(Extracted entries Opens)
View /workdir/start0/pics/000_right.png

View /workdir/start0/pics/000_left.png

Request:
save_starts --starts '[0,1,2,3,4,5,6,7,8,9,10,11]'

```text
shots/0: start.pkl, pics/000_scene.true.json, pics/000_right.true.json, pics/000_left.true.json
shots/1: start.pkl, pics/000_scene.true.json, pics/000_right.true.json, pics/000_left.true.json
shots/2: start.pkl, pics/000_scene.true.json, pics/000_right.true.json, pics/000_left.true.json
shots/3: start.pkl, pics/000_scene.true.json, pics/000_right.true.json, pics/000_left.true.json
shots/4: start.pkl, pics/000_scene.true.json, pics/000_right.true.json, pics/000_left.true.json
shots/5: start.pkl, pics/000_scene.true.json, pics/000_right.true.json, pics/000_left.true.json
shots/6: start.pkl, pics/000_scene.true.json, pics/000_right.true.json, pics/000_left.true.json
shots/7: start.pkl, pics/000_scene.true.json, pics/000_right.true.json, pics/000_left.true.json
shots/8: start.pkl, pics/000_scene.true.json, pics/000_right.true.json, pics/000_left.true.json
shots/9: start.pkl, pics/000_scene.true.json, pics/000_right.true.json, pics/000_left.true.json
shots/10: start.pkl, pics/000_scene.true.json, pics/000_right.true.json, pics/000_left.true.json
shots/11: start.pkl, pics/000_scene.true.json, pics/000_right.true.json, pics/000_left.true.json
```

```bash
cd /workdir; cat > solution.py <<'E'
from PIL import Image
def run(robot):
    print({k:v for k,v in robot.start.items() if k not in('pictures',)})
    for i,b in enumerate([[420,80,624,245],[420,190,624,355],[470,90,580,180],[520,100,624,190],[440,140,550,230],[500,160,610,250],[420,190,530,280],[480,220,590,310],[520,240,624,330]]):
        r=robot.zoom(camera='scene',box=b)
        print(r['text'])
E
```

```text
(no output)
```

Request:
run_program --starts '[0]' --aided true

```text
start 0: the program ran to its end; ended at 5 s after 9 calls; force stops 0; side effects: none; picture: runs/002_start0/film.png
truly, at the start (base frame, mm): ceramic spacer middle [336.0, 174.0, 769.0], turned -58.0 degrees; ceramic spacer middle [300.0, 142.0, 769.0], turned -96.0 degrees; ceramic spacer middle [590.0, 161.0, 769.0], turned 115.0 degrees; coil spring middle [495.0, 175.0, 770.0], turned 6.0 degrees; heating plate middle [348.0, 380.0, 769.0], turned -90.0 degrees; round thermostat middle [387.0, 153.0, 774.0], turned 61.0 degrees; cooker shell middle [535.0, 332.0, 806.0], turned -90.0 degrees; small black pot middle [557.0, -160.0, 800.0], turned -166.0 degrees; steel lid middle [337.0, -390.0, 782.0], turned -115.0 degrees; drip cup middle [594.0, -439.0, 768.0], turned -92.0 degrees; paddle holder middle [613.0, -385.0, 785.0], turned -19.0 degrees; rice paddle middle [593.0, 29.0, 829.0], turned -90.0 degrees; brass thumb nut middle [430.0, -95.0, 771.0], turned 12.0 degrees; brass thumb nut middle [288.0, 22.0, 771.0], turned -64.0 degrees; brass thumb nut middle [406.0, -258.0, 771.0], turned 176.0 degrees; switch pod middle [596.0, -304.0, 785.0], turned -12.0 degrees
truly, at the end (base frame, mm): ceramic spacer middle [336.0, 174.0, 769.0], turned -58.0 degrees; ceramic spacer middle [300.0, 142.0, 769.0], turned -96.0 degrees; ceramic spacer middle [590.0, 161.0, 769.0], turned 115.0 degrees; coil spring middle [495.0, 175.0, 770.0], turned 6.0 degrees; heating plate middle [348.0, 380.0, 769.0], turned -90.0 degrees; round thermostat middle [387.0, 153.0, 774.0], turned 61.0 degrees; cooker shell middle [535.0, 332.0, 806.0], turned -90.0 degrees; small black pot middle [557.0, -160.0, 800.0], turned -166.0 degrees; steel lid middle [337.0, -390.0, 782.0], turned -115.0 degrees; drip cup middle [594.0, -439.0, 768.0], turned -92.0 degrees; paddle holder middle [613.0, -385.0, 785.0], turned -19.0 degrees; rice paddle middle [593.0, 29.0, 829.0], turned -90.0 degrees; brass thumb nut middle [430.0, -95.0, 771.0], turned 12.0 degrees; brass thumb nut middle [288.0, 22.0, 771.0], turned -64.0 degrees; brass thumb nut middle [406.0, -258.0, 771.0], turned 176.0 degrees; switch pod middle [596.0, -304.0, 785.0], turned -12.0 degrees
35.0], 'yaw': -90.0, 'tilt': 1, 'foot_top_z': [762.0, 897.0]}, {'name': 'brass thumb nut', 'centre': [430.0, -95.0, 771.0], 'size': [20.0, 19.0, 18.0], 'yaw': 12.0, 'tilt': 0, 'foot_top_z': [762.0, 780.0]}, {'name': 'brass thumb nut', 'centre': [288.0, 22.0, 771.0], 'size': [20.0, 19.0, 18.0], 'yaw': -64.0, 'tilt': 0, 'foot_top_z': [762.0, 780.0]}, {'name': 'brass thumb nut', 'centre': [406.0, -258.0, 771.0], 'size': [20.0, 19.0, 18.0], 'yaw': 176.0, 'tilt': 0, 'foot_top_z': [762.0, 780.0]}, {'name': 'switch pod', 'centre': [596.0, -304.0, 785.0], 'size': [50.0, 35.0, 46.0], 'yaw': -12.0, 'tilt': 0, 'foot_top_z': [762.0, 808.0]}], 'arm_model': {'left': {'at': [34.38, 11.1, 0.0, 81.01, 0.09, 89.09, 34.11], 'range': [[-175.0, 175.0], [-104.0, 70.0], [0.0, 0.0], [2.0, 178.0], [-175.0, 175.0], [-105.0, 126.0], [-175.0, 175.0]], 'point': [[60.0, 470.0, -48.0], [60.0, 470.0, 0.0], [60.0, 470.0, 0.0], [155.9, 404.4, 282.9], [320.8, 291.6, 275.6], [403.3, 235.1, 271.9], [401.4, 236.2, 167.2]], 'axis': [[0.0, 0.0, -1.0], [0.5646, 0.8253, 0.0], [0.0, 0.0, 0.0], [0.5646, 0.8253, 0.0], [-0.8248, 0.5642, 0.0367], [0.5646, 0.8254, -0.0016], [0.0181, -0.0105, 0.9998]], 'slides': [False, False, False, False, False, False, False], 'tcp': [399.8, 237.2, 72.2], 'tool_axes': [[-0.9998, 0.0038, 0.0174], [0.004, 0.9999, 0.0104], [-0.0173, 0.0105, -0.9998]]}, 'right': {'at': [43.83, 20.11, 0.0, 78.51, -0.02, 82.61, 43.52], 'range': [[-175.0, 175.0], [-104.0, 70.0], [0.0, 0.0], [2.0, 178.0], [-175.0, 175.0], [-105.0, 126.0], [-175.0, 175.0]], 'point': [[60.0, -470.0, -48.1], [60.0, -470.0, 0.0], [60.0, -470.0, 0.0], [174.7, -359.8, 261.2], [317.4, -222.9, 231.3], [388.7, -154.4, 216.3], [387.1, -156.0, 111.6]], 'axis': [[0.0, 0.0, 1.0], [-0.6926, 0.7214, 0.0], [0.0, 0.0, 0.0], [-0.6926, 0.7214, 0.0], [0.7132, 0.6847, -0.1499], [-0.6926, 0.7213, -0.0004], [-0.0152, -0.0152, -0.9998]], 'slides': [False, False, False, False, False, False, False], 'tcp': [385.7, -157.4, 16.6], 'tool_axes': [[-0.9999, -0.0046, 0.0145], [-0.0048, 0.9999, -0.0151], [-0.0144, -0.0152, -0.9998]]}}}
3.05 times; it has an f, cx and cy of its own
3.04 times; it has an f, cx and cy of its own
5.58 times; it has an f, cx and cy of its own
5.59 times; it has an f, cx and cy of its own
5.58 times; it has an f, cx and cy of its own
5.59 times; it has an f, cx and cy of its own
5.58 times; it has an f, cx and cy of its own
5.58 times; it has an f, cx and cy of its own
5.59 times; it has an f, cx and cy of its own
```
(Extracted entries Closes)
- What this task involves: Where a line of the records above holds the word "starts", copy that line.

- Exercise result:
save_starts --starts '[0,1,2,3,4,5,6,7,8,9,10,11]'
run_program --starts '[0]' --aided true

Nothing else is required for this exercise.